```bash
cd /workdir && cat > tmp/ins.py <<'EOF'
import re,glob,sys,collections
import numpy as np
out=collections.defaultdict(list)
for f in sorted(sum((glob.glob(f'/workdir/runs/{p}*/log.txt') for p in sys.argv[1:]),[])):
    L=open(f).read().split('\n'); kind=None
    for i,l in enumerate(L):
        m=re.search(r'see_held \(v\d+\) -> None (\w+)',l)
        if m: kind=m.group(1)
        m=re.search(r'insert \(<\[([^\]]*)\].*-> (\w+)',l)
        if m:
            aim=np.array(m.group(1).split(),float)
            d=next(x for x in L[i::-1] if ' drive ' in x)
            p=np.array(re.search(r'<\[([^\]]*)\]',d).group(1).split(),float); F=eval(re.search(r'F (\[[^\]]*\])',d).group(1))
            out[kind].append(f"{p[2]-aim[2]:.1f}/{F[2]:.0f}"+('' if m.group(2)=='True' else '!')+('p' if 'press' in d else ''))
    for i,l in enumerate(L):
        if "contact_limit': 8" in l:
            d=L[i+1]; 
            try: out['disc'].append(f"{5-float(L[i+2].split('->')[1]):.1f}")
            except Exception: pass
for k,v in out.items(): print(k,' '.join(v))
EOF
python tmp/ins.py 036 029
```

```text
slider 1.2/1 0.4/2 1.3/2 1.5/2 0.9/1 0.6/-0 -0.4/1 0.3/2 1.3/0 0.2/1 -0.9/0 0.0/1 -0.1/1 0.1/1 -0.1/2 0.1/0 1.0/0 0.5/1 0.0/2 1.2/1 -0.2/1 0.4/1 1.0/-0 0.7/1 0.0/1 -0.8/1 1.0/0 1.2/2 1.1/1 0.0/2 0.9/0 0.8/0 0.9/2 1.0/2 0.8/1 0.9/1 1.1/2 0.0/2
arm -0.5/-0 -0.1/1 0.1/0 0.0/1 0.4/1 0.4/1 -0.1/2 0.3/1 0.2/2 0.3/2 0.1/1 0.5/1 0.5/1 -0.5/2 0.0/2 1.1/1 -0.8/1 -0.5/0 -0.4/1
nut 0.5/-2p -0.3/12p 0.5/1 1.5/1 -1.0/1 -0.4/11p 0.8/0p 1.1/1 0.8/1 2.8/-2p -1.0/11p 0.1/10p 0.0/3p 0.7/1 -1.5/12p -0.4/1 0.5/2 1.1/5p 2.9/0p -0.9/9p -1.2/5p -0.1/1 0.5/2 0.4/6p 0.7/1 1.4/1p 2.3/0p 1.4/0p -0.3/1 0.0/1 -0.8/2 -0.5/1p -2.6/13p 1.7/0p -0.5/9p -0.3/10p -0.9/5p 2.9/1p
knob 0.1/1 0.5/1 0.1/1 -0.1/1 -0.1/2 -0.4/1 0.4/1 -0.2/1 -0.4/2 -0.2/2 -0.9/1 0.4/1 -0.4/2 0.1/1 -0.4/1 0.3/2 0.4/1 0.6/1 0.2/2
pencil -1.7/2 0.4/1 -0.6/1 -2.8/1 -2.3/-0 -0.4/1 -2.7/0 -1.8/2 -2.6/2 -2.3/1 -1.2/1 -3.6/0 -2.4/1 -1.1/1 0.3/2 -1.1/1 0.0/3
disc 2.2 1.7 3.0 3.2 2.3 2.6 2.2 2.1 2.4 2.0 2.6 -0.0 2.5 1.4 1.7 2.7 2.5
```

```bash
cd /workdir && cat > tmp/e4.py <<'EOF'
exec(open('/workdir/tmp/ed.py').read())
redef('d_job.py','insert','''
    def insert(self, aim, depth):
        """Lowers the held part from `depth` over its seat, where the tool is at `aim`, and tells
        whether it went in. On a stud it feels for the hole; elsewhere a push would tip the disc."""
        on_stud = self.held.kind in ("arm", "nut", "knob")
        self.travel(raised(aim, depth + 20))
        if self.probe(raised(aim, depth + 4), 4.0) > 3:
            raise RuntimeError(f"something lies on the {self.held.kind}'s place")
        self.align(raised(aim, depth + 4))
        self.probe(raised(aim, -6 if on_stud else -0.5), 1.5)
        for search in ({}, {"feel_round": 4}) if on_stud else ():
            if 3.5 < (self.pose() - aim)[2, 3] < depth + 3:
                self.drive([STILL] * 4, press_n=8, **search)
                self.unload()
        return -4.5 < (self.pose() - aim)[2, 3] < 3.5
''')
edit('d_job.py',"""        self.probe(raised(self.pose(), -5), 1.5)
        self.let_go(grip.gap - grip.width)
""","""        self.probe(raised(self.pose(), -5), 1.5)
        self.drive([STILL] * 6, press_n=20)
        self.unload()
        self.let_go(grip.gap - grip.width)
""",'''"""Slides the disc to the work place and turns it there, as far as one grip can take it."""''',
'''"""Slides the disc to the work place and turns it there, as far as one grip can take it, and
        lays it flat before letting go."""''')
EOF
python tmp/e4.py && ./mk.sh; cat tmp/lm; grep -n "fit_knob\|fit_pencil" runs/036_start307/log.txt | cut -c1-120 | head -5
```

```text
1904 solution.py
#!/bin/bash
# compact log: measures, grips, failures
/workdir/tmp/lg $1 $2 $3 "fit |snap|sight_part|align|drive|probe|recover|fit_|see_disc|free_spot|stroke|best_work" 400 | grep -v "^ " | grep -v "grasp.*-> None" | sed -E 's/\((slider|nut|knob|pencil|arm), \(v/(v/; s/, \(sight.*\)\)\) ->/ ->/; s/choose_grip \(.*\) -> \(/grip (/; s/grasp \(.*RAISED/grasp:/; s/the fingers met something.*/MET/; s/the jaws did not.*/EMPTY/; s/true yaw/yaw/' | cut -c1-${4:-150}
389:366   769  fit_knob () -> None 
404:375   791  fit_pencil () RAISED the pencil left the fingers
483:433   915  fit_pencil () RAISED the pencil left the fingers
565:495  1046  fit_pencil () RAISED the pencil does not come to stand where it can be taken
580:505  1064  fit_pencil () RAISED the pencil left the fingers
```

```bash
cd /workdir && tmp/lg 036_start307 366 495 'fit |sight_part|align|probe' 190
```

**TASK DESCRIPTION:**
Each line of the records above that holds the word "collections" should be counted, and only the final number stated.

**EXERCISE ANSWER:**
2